Darum geht es den Trauergästen an diesem Donnerstag: dem eigenen Entsetzen, der Betroffenheit Raum zu geben, und dem kleinen Mädchen ein wenig Würde zuteil werden zu lassen. Aber es geht auch um einen Aufruf: „Kinder brauchen unseren besonderen Schutz“, sagt Polizeipfarrer Dietrich Bret-Dehnen. „Wir dürfen nicht wegsehen, wenn Kindern Gewalt angetan wird.“
Es ist eine weltoffene Trauerfeier ohne Gebet oder christliches Liedgut. Bei Eric Claptons „Tears in Heaven“ haben viele in der Totenhalle Tränen in den Augen, und zu Leonard Cohens „Hallelujah“ setzt sich der Trauerzug von der Totenhalle in Bewegung zum Sternenfeld auf dem Hauptfriedhof.

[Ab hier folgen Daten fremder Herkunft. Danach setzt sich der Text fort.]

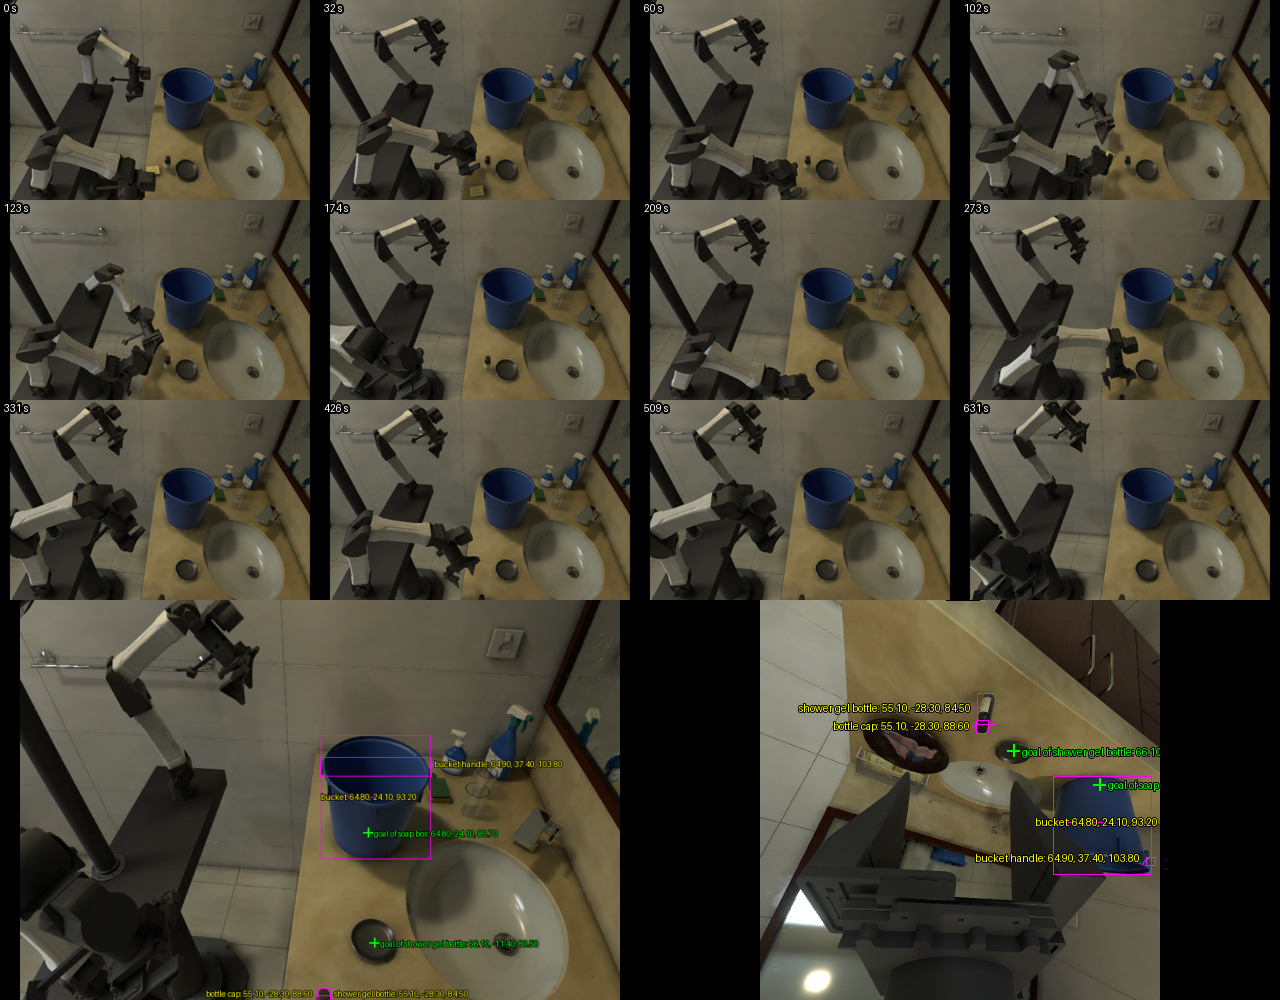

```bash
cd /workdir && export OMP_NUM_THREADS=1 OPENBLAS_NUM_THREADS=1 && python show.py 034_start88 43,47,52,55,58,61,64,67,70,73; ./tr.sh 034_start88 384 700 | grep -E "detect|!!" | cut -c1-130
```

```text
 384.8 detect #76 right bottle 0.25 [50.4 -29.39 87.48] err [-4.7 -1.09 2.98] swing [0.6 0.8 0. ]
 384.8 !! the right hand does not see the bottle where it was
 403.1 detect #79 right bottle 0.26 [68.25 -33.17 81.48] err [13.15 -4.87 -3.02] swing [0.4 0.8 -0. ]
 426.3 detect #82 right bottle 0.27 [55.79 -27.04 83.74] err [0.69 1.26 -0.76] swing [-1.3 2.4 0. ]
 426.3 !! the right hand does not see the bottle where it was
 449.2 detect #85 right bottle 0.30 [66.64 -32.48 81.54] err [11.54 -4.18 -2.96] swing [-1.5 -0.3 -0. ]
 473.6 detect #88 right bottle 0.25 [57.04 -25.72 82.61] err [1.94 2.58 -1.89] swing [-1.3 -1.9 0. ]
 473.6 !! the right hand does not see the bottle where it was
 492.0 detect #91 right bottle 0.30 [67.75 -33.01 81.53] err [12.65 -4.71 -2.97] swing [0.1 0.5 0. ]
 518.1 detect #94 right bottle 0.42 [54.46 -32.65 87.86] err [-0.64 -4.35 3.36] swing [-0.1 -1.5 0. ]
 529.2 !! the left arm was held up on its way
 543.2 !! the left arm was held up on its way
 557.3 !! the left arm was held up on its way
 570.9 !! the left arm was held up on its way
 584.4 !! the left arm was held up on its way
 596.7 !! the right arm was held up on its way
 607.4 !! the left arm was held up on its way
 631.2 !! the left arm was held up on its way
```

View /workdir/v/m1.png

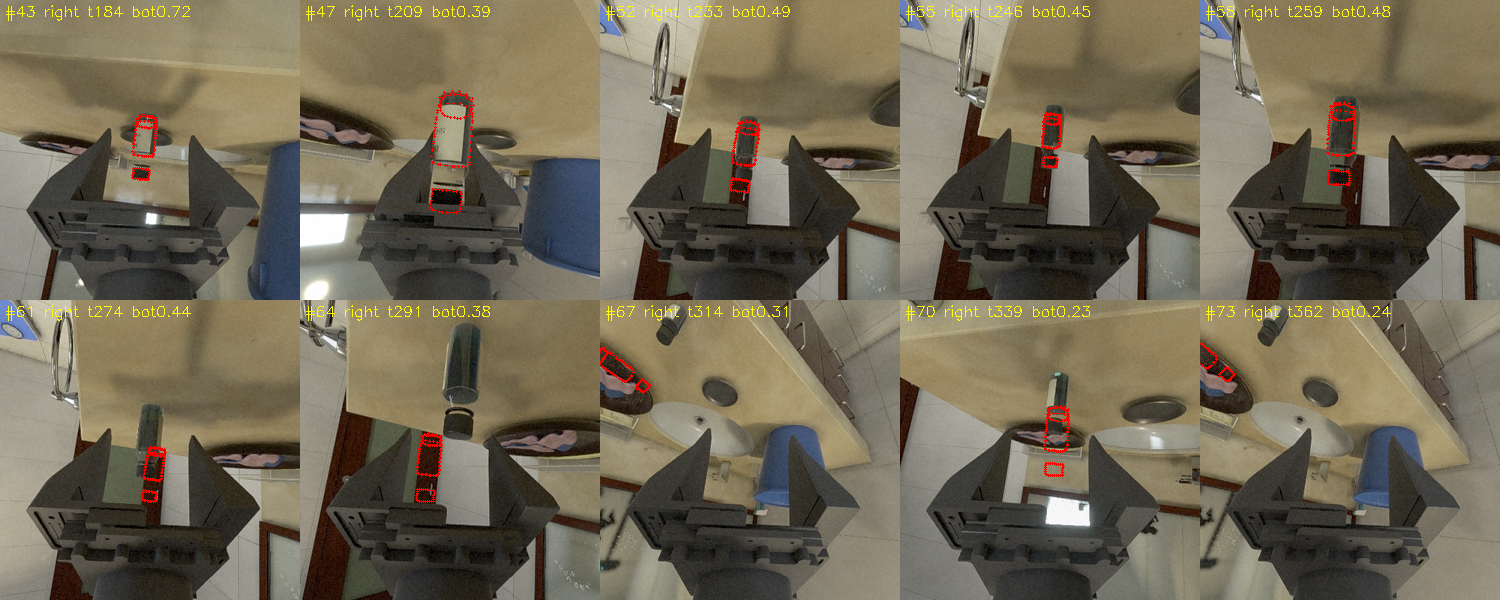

Dort sind Kinder beigesetzt, die tot zur Welt gekommen sind. Oder die nur wenige Stunden gelebt haben. Dort wird der kleine Sarg an rosafarbenen Bändchen um 12.54 Uhr ins Grab gelassen. Trauergäste legen Blumen und Kuscheltiere nieder, auch der Teddy in Polizeiuniform sitzt neben dem Grab. „Es ist rührend zu sehen, wie viele Menschen kommen und dass die Nachbarschaft sich mit Rabea identifiziert“, sagt Oberbürgermeister Felix Heinrichs nach dem Ende der Zeremonie. „Jetzt bleibt die Hoffnung, dass irgendwer etwas gesehen oder bemerkt hat und es der Polizei meldet.“
Seit dem 28. März suchen die Ermittler nach den Eltern des kleinen Mädchens. Ihre wichtigste bekannte Spur ist die Kunststofftasche, in der der Säugling in den Mülleimer abgelegt worden ist und mit der vorher im nur wenige Hundert Meter entfernten Kaufland eingekauft worden war. Eine Kunststofftasche im Müll, darauf ruht die Hoffnung der Ermittler. Baby Rabea hat damit jetzt nichts mehr zu tun. Das Mädchen ruht in einem kleinen Sarg in einem Grab auf dem Sternenfeld.